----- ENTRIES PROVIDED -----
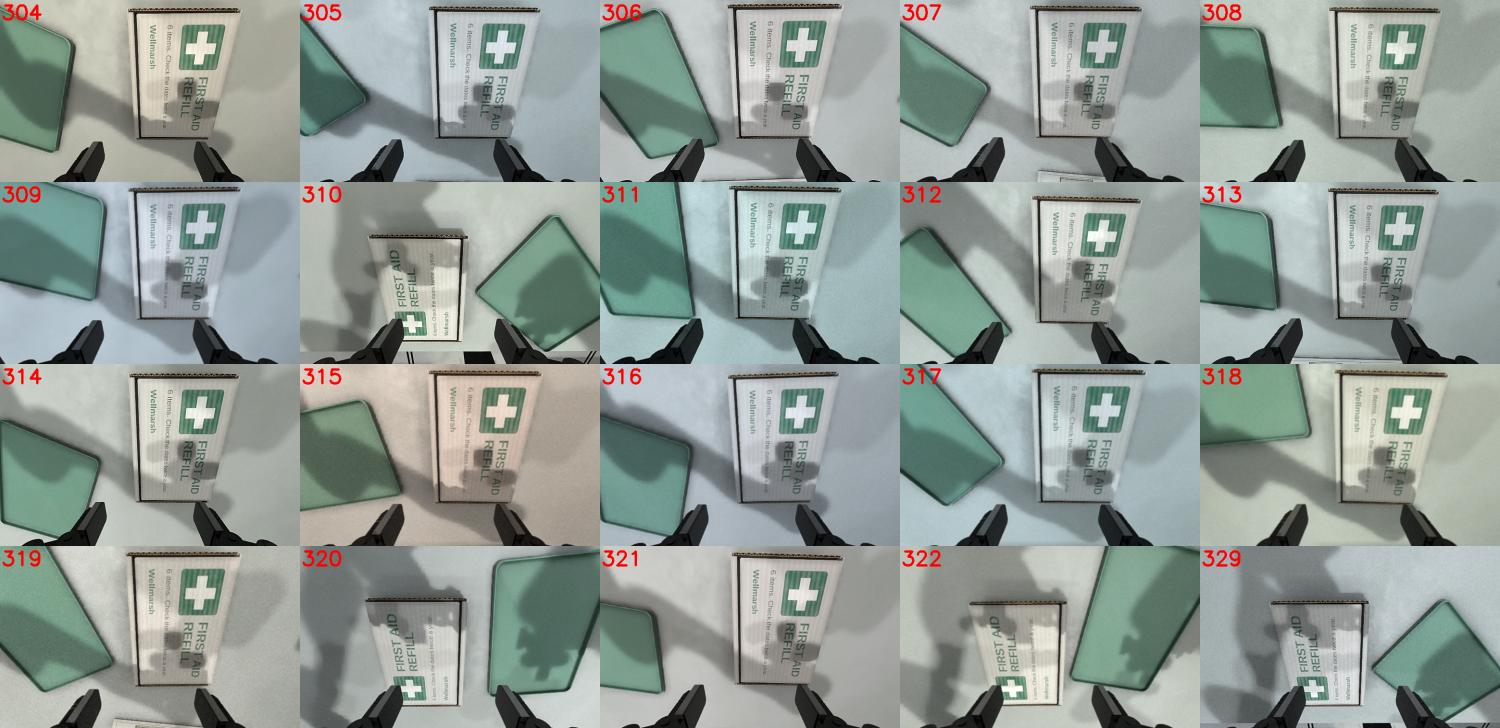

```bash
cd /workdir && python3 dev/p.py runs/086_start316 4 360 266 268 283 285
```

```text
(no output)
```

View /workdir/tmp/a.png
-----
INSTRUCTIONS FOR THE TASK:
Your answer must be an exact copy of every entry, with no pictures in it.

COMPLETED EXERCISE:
```bash
cd /workdir && python3 dev/p.py runs/086_start316 4 360 266 268 283 285
```

```text
(no output)
```

View /workdir/tmp/a.png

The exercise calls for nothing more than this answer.